Spotify has the responsibility to mitigate the spread of misinformation on its platform, and Joe Rogan is nothing more than a misinformation machine. Rogan has undermined the efficacy of the vaccine and has made multiple baseless claims, from promoting ivermectin to calling the vaccine a “mass formation psychosis.” Rogan’s enormous audience of 11 million people enables this type of misinformation to impact the American people in a massively negative way. The fact that hundreds of medical experts signed an open letter to Spotify denouncing his lies says it all. 

Spotify is making us believe that this incident is about censorship and free speech, when in reality, it’s about money. Facebook used the same excuse. They have had special exemptions for politicans and celebrities. Put simply, the more speech, the more advertising revenue. Facebook, Twitter, and YouTube remove content posted by regular people every day. Some may ask, what about Donald Trump and Marjorie Taylor Greene? They removed them only when it became a business imperative. 

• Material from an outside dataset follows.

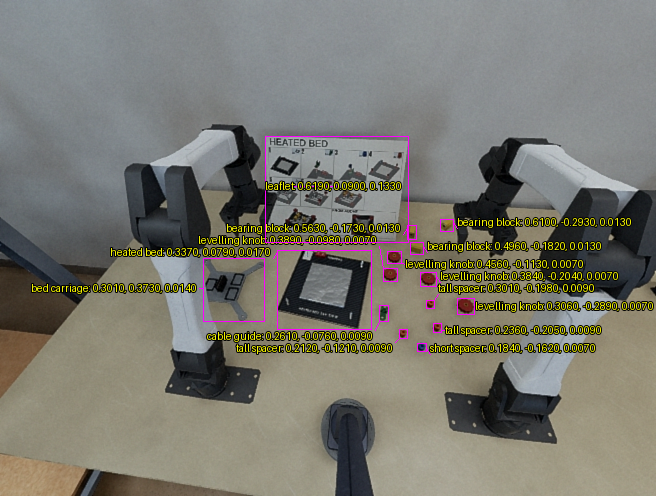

Neil Young declared an ultimatum to Spotify: “They can have Neil Young or Rogan. Not both.” Joni Mitchell and many other artists have followed. To me, Young and Mitchell are icons and giants of their own time, and as a user of Spotify, I was devastated that I won’t be able to listen to their music. However, from a business perspective, Joni Mitchell and Neil Young do not outweigh his listeners. ​​It is reported that Spotify paid $100 million for the exclusive rights, and it has been noted that his show has increased its ad revenue. Due to the fact that Spotify is the exclusive rights holder for the podcast, it has more of a responsibility over Rogan than social media companies. It has the onus to act like a social media and handle the content. 

Joe Rogan has said some more than questionable comments and has had some horrible guests on his podcast like Alex Jones, who claimed that the Sandy Hook Elementary School Shooting was a hoax. His content deserves warning labels, but putting warning labels or more carefully vetting guests won’t stop the spread of misinformation. A great example is the 2020 election, with constant misinformation being spread about candidates, and the pandemic as a whole, with conspiracies about the vaccine, many promoted by Joe Rogan.

In the end, it is Rogan’s listeners that have to pay the true price. This should not be about whether the first amendment or human creativity is under fire when people’s lives and health are. Jessica Rivera, an infection disease epidemiologist said, “We have an infodemic going on that is prolonging the pandemic and it is causing people to make bad choices and actually die. These are preventable illnesses that folks like Joe Rogan are directly responsible for.”